So, when I left earth, headed to Pet Heaven, I had to leap over a blue cloud to my pink fluffy landing pad, where I can survey ‘our Kingdom come’ 24/7.I am watching you, as I count the days, the hours and the minutes for the rest of my family to catch up with me.
PS: As my spirit passed, I was greatly amused when I heard the vet go over the charges for services rendered and Wonder Boy hit the nail on the head. The vet said, ‘$125 for consultation, $85 Cremation, $300 to euthanize.’ Quick as a whip Wonder Boy asked, ‘What consultation? We came in, I said, we have a dying cat here,no one had to consult to tell us that.’ The Vet had to admit Wonder Boy had a point so the Consultation ended up costing $75. instead of $125. plus HST taxes of course so that the federal and provincial government could benefit from my misfortune.
PPS: Although there is some mystery surrounding the circumstances I still have not met up with Mao Cat up here in Pet Heaven. You suppose she is in that Catholic Kitty Purgatory all those Protestants Cats don’t believe exist. I am keeping my eye out for her.
Although as you already know, I am an Indoor Outdoor cat, I have a secret second life, reserved for Wonder Boy, wiling away the hours napping on his bed during the night, or when I am allowed. When Wonder Boy’s bed is off-limits to me, Momma’s bed will do. It is also very comfortable to sleep on especially in the dog days of summer.
So that is a bit about me but I am so much more than that. Having two brothers makes me a little Tom Boy although I am graceful as I float through life,flaunting my exquisitely ringed tail high in air, stepping so lightly I barely touch the surface I land on.
However after ten years on planet earth, I got very sick. Like what does a cat know? Let me get back to you with the truth, the whole truth and nothing but the truth, so Help me God!
The disease manifested itself on a hot June afternoon – I felt sssssssssssoooo lethargic that I baked on the neighbour’s patio, not even seeking the shade of the bushes.
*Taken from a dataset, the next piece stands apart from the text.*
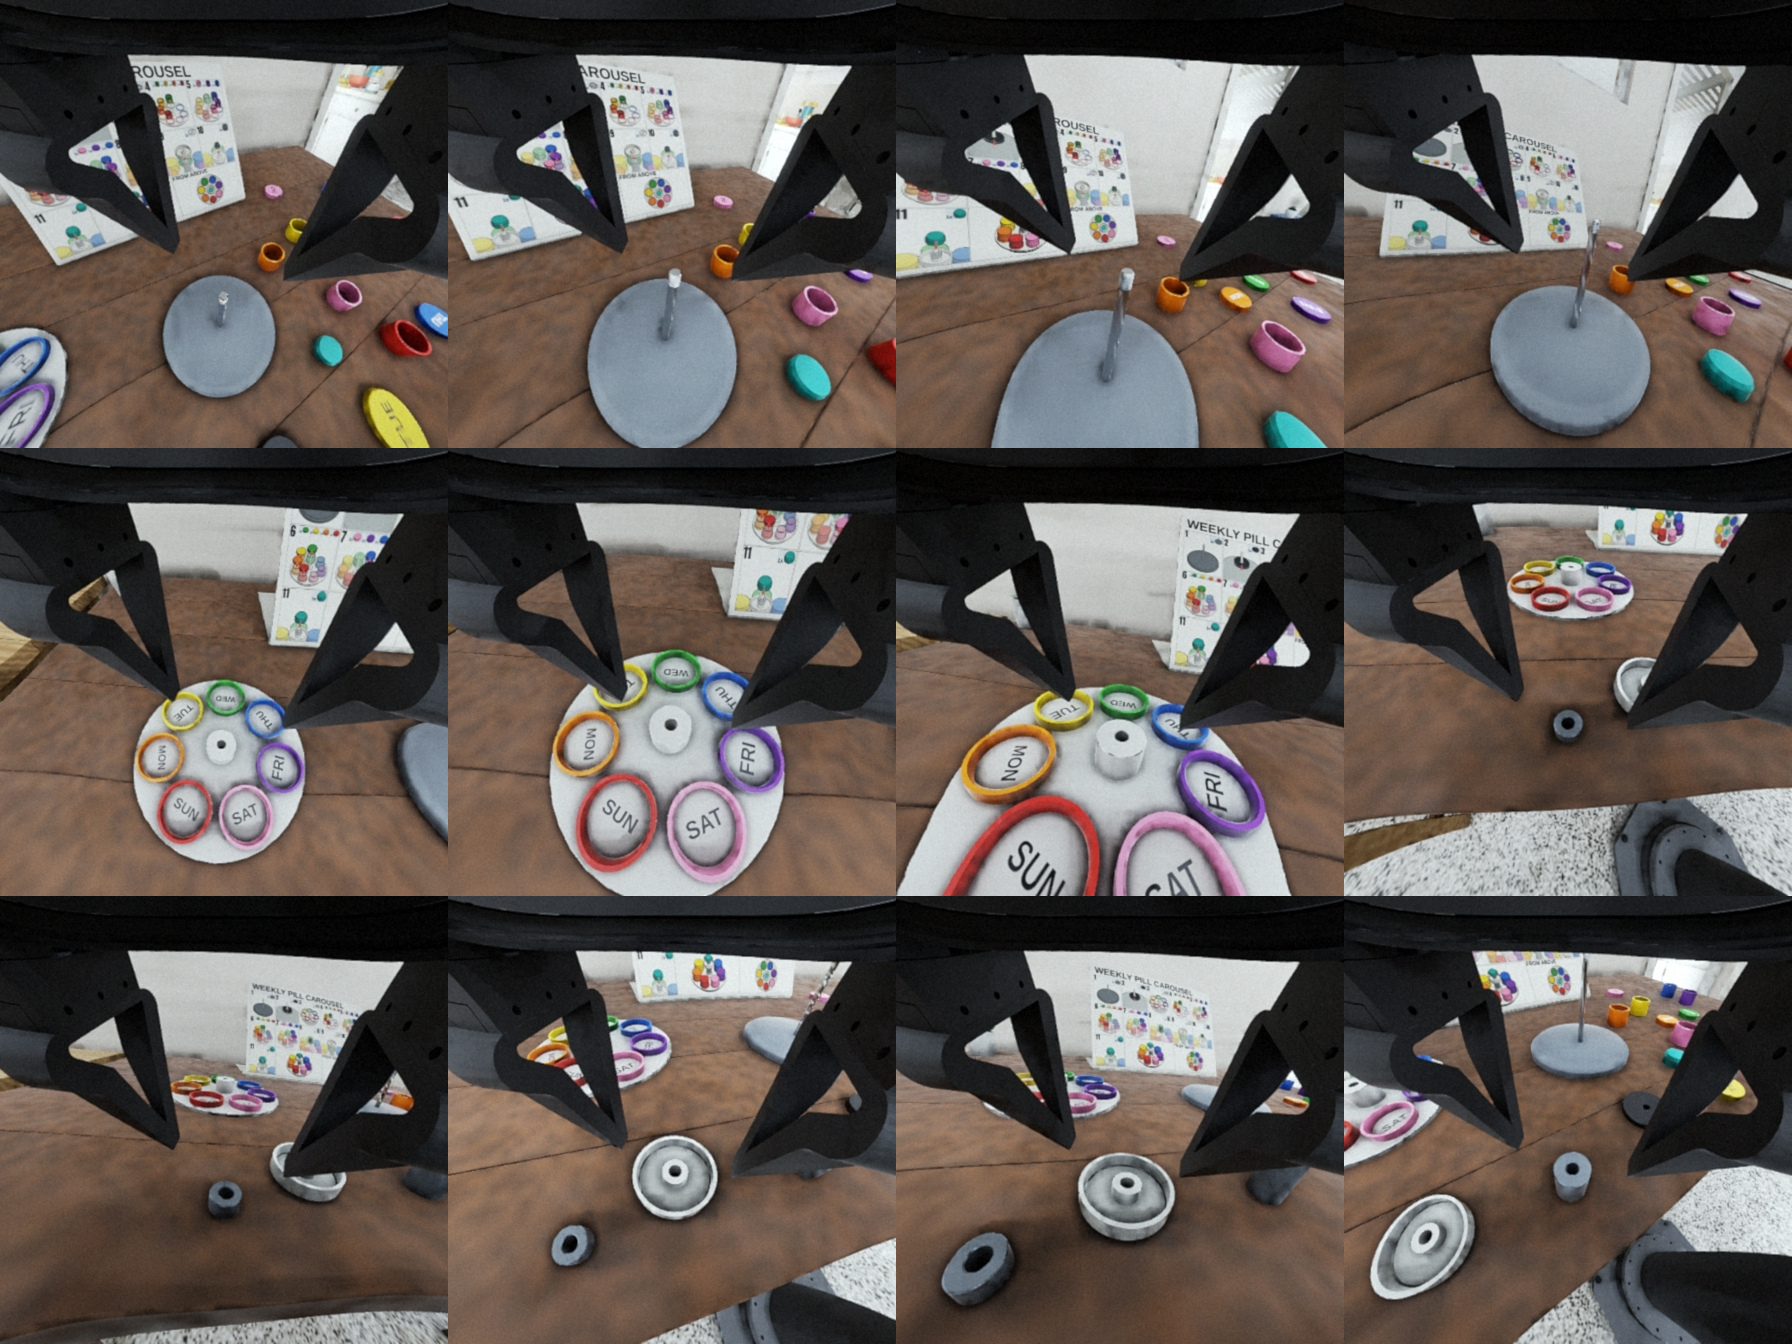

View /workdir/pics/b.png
As night fell Momma came calling but I ignored her. I was just too tired to make my way home. As darkness prevailed, Momma kept coming out, checking, so nervous because well Mao went missing and never returned, we think she must be in what the Two Footed call ‘Kitty Purgatory.’
I knew Wonder Boy would not be happy if I didn’t make it home. Feeling unbelievably wobbly, I slipped off the neighbor’s patio and dragged myself under the first peony bush to spend the night.
Momma kept coming out, calling my name, but I was too weak to respond. The next morning , Jakita on full alert and Momma went walking, pounding the paving, calling my name. I heard them, but the pain and weakness kept me from responding. Like clock work every half hour Momma would come out, call my name, implore me to come back, she had no shame of what the neighbours would think. Momma may worry about her pets more than someparents do about their kids, I think.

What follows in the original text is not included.